HeteroPGExplainer

class dgl.nn.pytorch.explain.HeteroPGExplainer(model, num_features, num_hops=None, explain_graph=True, coff_budget=0.01, coff_connect=0.0005, sample_bias=0.0)[source]

Bases: PGExplainer

PGExplainer from Parameterized Explainer for Graph Neural Network, adapted for heterogeneous graphs

PGExplainer adopts a deep neural network (explanation network) to parameterize the generation process of explanations, which enables it to explain multiple instances collectively. PGExplainer models the underlying structure as edge distributions, from which the explanatory graph is sampled.

Parameters:

  • model (nn.Module) –

    The GNN model to explain that tackles multiclass graph classification

    • Its forward function must have the form forward(self, graph, nfeat, embed, edge_weight).

    • The output of its forward function is the logits if embed=False else the intermediate node embeddings.

  • num_features (int) – Node embedding size used by model.

  • coff_budget (float, optional) – Size regularization to constrain the explanation size. Default: 0.01.

  • coff_connect (float, optional) – Entropy regularization to constrain the connectivity of explanation. Default: 5e-4.

  • sample_bias (float, optional) – Some members of a population are systematically more likely to be selected in a sample than others. Default: 0.0.

explain_graph(graph, feat, temperature=1.0, training=False, **kwargs)[source]

Learn and return an edge mask that plays a crucial role to explain the prediction made by the GNN for a graph. Also, return the prediction made with the edges chosen based on the edge mask.

Parameters:

  • graph (DGLGraph) – A heterogeneous graph.

  • feat (dict[str, Tensor]) – A dict mapping node types (keys) to feature tensors (values). The input features are of shape \((N_t, D_t)\). \(N_t\) is the number of nodes for node type \(t\), and \(D_t\) is the feature size for node type \(t\)
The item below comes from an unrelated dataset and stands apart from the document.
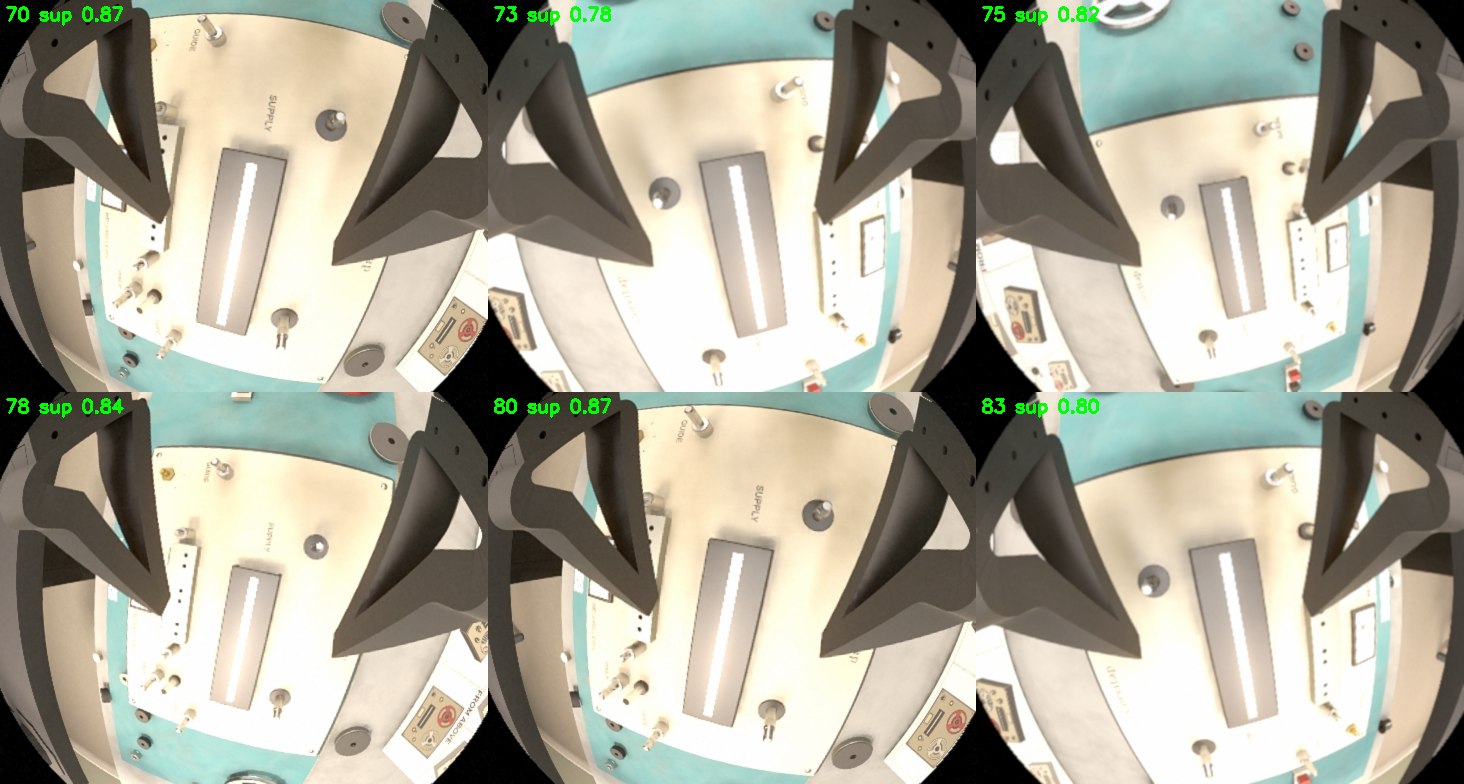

  • temperature (float) – The temperature parameter fed to the sampling procedure.

  • training (bool) – Training the explanation network.

  • kwargs (dict) – Additional arguments passed to the GNN model.

Returns:

  • Tensor – Classification probabilities given the masked graph. It is a tensor of shape \((B, L)\), where \(L\) is the different types of label in the dataset, and \(B\) is the batch size.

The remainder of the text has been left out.